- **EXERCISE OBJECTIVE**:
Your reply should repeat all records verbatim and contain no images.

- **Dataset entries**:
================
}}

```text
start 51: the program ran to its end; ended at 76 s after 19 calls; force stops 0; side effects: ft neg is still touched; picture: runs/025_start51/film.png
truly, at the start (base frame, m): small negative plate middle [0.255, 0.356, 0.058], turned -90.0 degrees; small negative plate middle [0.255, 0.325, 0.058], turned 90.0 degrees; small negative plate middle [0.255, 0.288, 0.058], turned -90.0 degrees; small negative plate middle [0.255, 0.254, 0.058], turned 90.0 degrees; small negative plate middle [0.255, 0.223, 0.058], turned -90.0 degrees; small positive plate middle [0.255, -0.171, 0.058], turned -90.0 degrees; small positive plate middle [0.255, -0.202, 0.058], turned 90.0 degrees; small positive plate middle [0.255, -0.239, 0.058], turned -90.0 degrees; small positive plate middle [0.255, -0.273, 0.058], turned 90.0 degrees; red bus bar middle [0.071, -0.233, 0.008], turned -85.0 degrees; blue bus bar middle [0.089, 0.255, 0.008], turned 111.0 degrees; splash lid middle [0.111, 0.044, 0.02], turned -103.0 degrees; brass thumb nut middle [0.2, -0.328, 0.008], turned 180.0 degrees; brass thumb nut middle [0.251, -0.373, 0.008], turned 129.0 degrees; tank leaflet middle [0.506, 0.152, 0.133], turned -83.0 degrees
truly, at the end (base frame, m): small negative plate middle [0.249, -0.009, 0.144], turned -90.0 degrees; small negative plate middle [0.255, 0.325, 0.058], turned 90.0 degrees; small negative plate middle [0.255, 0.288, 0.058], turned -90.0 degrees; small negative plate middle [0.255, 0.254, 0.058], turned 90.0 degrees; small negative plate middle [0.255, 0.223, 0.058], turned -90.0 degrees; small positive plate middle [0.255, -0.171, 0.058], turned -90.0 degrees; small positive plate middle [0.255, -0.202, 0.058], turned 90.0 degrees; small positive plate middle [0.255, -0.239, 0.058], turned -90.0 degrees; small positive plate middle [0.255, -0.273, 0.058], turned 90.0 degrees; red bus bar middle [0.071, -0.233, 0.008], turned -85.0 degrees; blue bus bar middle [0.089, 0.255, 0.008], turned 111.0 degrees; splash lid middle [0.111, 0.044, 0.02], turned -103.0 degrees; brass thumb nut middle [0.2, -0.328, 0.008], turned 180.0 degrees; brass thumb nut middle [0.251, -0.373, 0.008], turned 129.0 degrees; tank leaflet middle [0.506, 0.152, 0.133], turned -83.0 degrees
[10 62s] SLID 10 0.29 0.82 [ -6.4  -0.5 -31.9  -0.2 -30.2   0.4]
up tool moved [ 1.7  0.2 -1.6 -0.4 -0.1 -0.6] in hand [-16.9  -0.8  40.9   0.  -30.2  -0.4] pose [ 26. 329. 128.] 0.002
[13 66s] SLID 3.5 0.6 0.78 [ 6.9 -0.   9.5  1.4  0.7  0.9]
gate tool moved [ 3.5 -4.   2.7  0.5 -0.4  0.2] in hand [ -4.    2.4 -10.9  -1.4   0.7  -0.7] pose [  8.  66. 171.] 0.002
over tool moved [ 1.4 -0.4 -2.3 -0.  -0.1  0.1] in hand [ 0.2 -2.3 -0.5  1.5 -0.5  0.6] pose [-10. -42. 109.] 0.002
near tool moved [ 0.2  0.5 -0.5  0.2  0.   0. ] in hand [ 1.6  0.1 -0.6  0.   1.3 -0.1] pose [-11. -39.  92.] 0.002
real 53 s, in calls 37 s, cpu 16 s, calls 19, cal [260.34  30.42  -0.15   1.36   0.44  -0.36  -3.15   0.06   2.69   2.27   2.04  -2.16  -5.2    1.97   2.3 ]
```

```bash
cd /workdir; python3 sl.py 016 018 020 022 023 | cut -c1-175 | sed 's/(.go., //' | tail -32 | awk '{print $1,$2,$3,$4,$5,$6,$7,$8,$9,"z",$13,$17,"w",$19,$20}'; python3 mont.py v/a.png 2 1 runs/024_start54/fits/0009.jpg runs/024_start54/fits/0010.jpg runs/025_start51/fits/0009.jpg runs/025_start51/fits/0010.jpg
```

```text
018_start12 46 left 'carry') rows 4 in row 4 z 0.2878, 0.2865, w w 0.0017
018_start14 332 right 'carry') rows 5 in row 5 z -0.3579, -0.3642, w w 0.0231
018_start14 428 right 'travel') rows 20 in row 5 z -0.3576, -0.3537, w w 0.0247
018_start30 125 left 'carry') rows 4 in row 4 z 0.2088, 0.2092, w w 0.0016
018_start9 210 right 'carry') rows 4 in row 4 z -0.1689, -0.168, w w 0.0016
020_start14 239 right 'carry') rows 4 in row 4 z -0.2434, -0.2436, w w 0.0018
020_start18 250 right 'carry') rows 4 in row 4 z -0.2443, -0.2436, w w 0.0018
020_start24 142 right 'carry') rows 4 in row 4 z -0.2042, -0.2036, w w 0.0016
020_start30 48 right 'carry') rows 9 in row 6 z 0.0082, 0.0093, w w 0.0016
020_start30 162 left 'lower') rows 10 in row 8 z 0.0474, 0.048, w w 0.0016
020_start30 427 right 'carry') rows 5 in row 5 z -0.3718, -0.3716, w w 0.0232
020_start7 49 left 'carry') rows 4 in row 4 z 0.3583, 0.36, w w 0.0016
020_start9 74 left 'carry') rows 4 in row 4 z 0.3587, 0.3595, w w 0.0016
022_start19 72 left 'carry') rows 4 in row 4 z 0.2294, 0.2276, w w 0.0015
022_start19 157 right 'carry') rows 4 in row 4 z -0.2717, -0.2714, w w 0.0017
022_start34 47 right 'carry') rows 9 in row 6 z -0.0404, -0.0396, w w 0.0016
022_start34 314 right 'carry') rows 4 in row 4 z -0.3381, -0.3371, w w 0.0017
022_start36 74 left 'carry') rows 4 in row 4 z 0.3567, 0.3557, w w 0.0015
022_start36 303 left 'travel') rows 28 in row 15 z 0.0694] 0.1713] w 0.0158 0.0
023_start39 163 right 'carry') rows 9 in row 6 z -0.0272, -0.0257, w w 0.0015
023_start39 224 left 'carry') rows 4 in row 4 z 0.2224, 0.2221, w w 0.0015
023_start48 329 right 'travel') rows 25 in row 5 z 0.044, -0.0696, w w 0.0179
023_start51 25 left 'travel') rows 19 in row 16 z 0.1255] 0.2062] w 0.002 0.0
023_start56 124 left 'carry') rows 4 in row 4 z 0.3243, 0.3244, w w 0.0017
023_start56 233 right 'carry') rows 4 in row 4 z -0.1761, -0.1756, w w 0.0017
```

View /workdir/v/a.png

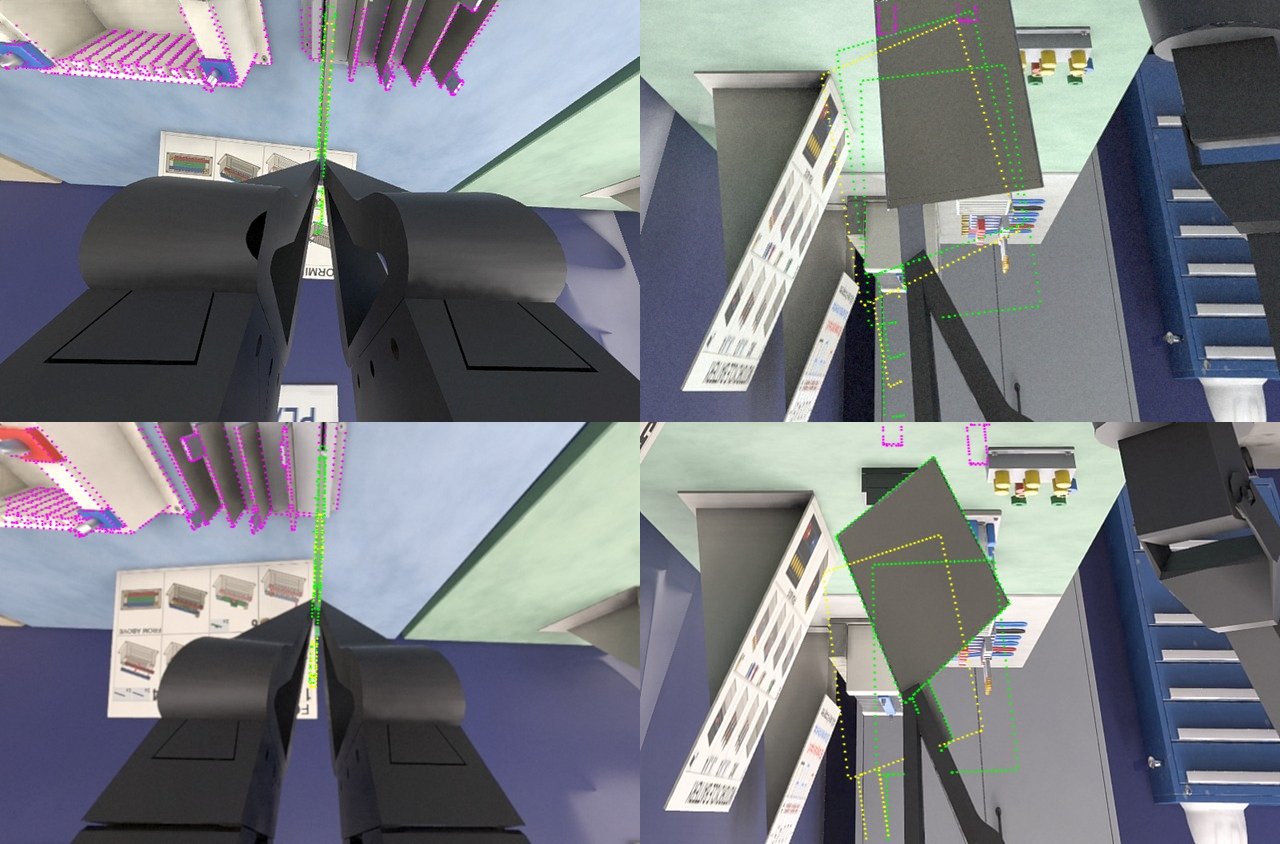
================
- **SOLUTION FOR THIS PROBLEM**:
}}

```text
start 51: the program ran to its end; ended at 76 s after 19 calls; force stops 0; side effects: ft neg is still touched; picture: runs/025_start51/film.png
truly, at the start (base frame, m): small negative plate middle [0.255, 0.356, 0.058], turned -90.0 degrees; small negative plate middle [0.255, 0.325, 0.058], turned 90.0 degrees; small negative plate middle [0.255, 0.288, 0.058], turned -90.0 degrees; small negative plate middle [0.255, 0.254, 0.058], turned 90.0 degrees; small negative plate middle [0.255, 0.223, 0.058], turned -90.0 degrees; small positive plate middle [0.255, -0.171, 0.058], turned -90.0 degrees; small positive plate middle [0.255, -0.202, 0.058], turned 90.0 degrees; small positive plate middle [0.255, -0.239, 0.058], turned -90.0 degrees; small positive plate middle [0.255, -0.273, 0.058], turned 90.0 degrees; red bus bar middle [0.071, -0.233, 0.008], turned -85.0 degrees; blue bus bar middle [0.089, 0.255, 0.008], turned 111.0 degrees; splash lid middle [0.111, 0.044, 0.02], turned -103.0 degrees; brass thumb nut middle [0.2, -0.328, 0.008], turned 180.0 degrees; brass thumb nut middle [0.251, -0.373, 0.008], turned 129.0 degrees; tank leaflet middle [0.506, 0.152, 0.133], turned -83.0 degrees
truly, at the end (base frame, m): small negative plate middle [0.249, -0.009, 0.144], turned -90.0 degrees; small negative plate middle [0.255, 0.325, 0.058], turned 90.0 degrees; small negative plate middle [0.255, 0.288, 0.058], turned -90.0 degrees; small negative plate middle [0.255, 0.254, 0.058], turned 90.0 degrees; small negative plate middle [0.255, 0.223, 0.058], turned -90.0 degrees; small positive plate middle [0.255, -0.171, 0.058], turned -90.0 degrees; small positive plate middle [0.255, -0.202, 0.058], turned 90.0 degrees; small positive plate middle [0.255, -0.239, 0.058], turned -90.0 degrees; small positive plate middle [0.255, -0.273, 0.058], turned 90.0 degrees; red bus bar middle [0.071, -0.233, 0.008], turned -85.0 degrees; blue bus bar middle [0.089, 0.255, 0.008], turned 111.0 degrees; splash lid middle [0.111, 0.044, 0.02], turned -103.0 degrees; brass thumb nut middle [0.2, -0.328, 0.008], turned 180.0 degrees; brass thumb nut middle [0.251, -0.373, 0.008], turned 129.0 degrees; tank leaflet middle [0.506, 0.152, 0.133], turned -83.0 degrees
[10 62s] SLID 10 0.29 0.82 [ -6.4  -0.5 -31.9  -0.2 -30.2   0.4]
up tool moved [ 1.7  0.2 -1.6 -0.4 -0.1 -0.6] in hand [-16.9  -0.8  40.9   0.  -30.2  -0.4] pose [ 26. 329. 128.] 0.002
[13 66s] SLID 3.5 0.6 0.78 [ 6.9 -0.   9.5  1.4  0.7  0.9]
gate tool moved [ 3.5 -4.   2.7  0.5 -0.4  0.2] in hand [ -4.    2.4 -10.9  -1.4   0.7  -0.7] pose [  8.  66. 171.] 0.002
over tool moved [ 1.4 -0.4 -2.3 -0.  -0.1  0.1] in hand [ 0.2 -2.3 -0.5  1.5 -0.5  0.6] pose [-10. -42. 109.] 0.002
near tool moved [ 0.2  0.5 -0.5  0.2  0.   0. ] in hand [ 1.6  0.1 -0.6  0.   1.3 -0.1] pose [-11. -39.  92.] 0.002
real 53 s, in calls 37 s, cpu 16 s, calls 19, cal [260.34  30.42  -0.15   1.36   0.44  -0.36  -3.15   0.06   2.69   2.27   2.04  -2.16  -5.2    1.97   2.3 ]
```

```bash
cd /workdir; python3 sl.py 016 018 020 022 023 | cut -c1-175 | sed 's/(.go., //' | tail -32 | awk '{print $1,$2,$3,$4,$5,$6,$7,$8,$9,"z",$13,$17,"w",$19,$20}'; python3 mont.py v/a.png 2 1 runs/024_start54/fits/0009.jpg runs/024_start54/fits/0010.jpg runs/025_start51/fits/0009.jpg runs/025_start51/fits/0010.jpg
```

```text
018_start12 46 left 'carry') rows 4 in row 4 z 0.2878, 0.2865, w w 0.0017
018_start14 332 right 'carry') rows 5 in row 5 z -0.3579, -0.3642, w w 0.0231
018_start14 428 right 'travel') rows 20 in row 5 z -0.3576, -0.3537, w w 0.0247
018_start30 125 left 'carry') rows 4 in row 4 z 0.2088, 0.2092, w w 0.0016
018_start9 210 right 'carry') rows 4 in row 4 z -0.1689, -0.168, w w 0.0016
020_start14 239 right 'carry') rows 4 in row 4 z -0.2434, -0.2436, w w 0.0018
020_start18 250 right 'carry') rows 4 in row 4 z -0.2443, -0.2436, w w 0.0018
020_start24 142 right 'carry') rows 4 in row 4 z -0.2042, -0.2036, w w 0.0016
020_start30 48 right 'carry') rows 9 in row 6 z 0.0082, 0.0093, w w 0.0016
020_start30 162 left 'lower') rows 10 in row 8 z 0.0474, 0.048, w w 0.0016
020_start30 427 right 'carry') rows 5 in row 5 z -0.3718, -0.3716, w w 0.0232
020_start7 49 left 'carry') rows 4 in row 4 z 0.3583, 0.36, w w 0.0016
020_start9 74 left 'carry') rows 4 in row 4 z 0.3587, 0.3595, w w 0.0016
022_start19 72 left 'carry') rows 4 in row 4 z 0.2294, 0.2276, w w 0.0015
022_start19 157 right 'carry') rows 4 in row 4 z -0.2717, -0.2714, w w 0.0017
022_start34 47 right 'carry') rows 9 in row 6 z -0.0404, -0.0396, w w 0.0016
022_start34 314 right 'carry') rows 4 in row 4 z -0.3381, -0.3371, w w 0.0017
022_start36 74 left 'carry') rows 4 in row 4 z 0.3567, 0.3557, w w 0.0015
022_start36 303 left 'travel') rows 28 in row 15 z 0.0694] 0.1713] w 0.0158 0.0
023_start39 163 right 'carry') rows 9 in row 6 z -0.0272, -0.0257, w w 0.0015
023_start39 224 left 'carry') rows 4 in row 4 z 0.2224, 0.2221, w w 0.0015
023_start48 329 right 'travel') rows 25 in row 5 z 0.044, -0.0696, w w 0.0179
023_start51 25 left 'travel') rows 19 in row 16 z 0.1255] 0.2062] w 0.002 0.0
023_start56 124 left 'carry') rows 4 in row 4 z 0.3243, 0.3244, w w 0.0017
023_start56 233 right 'carry') rows 4 in row 4 z -0.1761, -0.1756, w w 0.0017
```

View /workdir/v/a.png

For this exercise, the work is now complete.